Swivelling round, Roger overturned a small table. The long-legged valet tripped over it and went crashing onto the parquet floor. The Princess screamed, but got in the way of the next man to make a grab at Roger. He threw a quick glance at the double doors. There were five men between him and them. Even having rendered Malderini hors de combat, without a sword he knew he could not possibly fight his way out. Driving his right fist into the stomach of a fat bald man, with his left he fended off a blow from another. A third man dived for his legs, seized his ankles and, with a jerk, threw him over backwards. His bottom hit the floor with an awful bump, but his head was saved by coming down on the cushioned seat of a chair some feet behind him. He kicked out savagely, freeing his legs; then, by a lucky stroke, he landed a kick on the chin of the man who had thrown him.,
Imprecations and wailing filled the air. Malderini still had his clenched fists pressed against his eyes. He reeled about, sneezing, choking, and getting in the way of the others. Sirisha, with the shrill fluency natural to Eastern ladies when wrought up to a high pitch of distress, continued to scream as though she was being beaten. The fat man who had been winded made awful noises as he strove to draw in breath, and the fellow who had been kicked under the chin emitted long heart-rending groans. But Pietro was up again. Followed by the three still uninjured men, he flung himself at Roger.
His dive missed only by inches. Just in time Roger threw his body sideways and rolled over and over across the polished floor. He was brought to rest by a wrought-iron jardinire containing half a dozen pots of flowers. Squirming round it, he got to his knees, seized it by its slender legs and, as he rose, brought them up with him to chest level. As Pietro and the other men came charging across the floor at him, he used all his strength to hurl it at them.
Pietro, his eyes distended by sudden fear, went over backwards. The end of the jardinière caught the man beside him on the arm and threw him off his balance. But the other two continued to come on.
By that time, Roger was through the open window and out on the balcony. Without looking over he knew that the drop to the canal was a good thirty feet; but if he let himself be captured in the Palace he knew that he would never come out of it alive. Without a second's hesitation he flung one leg across the stone balustrade. But the two men ran at him and seized him.

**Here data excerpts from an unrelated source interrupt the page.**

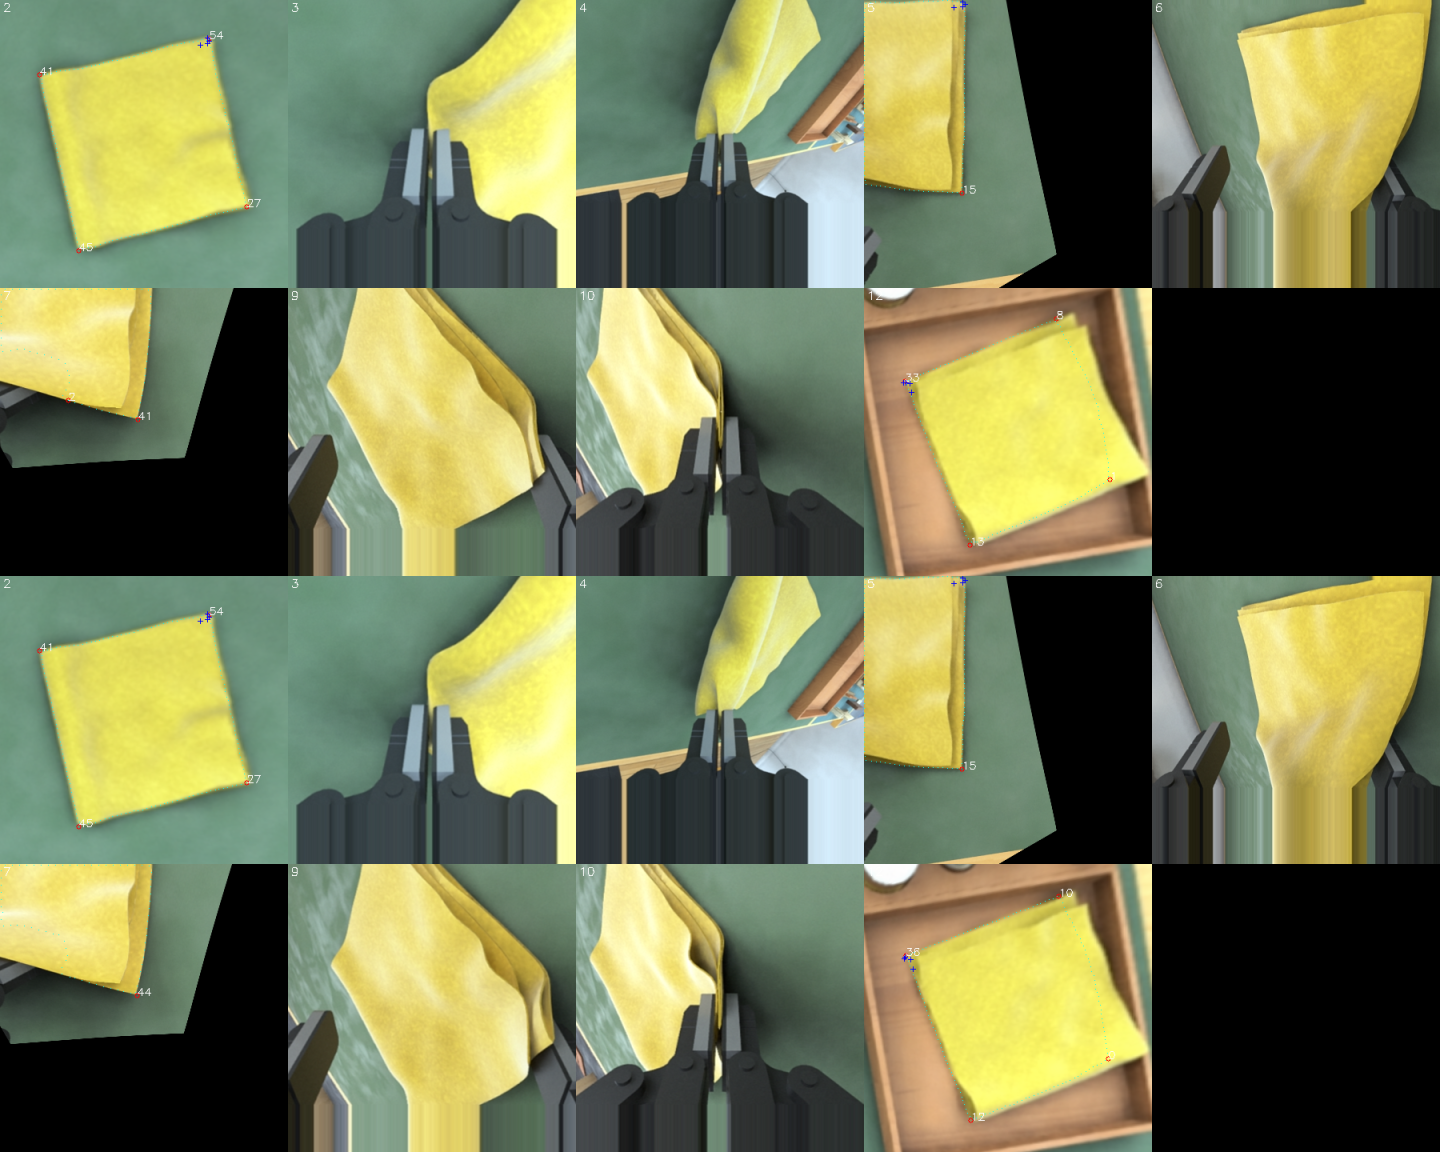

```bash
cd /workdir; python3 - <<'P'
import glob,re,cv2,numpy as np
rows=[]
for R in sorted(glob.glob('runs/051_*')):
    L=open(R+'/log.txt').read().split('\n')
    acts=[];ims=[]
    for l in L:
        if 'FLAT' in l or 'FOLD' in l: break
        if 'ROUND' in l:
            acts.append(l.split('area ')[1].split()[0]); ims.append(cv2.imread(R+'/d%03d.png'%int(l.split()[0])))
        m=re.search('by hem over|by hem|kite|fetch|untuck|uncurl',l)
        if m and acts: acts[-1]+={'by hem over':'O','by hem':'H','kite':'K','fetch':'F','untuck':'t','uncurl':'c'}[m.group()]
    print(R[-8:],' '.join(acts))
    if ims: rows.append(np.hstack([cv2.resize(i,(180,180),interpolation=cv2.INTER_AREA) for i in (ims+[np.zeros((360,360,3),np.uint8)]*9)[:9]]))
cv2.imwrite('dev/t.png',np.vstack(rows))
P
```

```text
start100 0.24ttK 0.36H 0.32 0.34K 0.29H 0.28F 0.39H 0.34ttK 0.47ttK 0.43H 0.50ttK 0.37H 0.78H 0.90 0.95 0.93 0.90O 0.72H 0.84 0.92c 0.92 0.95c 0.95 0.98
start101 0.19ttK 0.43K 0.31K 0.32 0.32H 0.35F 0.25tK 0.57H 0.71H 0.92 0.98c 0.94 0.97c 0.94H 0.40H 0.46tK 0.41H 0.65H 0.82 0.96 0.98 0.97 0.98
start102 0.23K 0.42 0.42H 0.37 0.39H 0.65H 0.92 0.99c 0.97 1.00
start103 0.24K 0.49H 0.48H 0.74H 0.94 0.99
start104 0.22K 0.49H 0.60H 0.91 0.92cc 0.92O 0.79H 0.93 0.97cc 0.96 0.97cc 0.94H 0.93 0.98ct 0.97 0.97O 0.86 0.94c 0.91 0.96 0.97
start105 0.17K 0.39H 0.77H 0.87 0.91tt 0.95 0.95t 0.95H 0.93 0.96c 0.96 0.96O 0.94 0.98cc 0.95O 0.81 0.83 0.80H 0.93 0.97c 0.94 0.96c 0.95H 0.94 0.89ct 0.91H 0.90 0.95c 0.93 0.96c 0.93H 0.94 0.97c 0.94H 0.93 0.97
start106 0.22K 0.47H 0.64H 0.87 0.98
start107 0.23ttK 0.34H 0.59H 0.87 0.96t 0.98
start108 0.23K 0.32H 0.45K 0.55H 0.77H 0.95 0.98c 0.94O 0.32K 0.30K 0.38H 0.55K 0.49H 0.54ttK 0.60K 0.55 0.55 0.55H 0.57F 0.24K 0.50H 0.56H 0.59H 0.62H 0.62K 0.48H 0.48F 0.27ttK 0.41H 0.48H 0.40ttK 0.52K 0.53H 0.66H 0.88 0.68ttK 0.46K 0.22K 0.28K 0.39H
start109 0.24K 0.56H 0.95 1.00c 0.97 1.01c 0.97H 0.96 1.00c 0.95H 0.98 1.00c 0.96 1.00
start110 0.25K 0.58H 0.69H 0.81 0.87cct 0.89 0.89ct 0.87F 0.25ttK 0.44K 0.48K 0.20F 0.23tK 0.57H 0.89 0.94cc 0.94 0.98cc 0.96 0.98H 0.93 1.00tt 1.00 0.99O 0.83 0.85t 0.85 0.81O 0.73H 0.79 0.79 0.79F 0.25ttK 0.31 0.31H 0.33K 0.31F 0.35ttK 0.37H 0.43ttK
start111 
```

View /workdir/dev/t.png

Up till then he had not had a second to draw the knife that he carried on the belt beneath his robe. As they grabbed his shoulders, he wrenched it out and jabbed it into the ribs of the nearest. The man gave a piercing cry and, as he doubled up, thrust automatically with his arms at Roger. The violence of the push overbalanced him. The other man had grasped his robe at the back of the neck. As he fell backwards over the stone balustrade the man hung on. For a moment he swung, his legs kicking frantically in the air, suspended by his robe. Suddenly there came a sharp rending sound. The stitching round the collar of the robe gave and it ripped. A ragged remnant of the collar was left dangling from the clutching hand. Roger fell, feet first, like a plummet, into the canal below.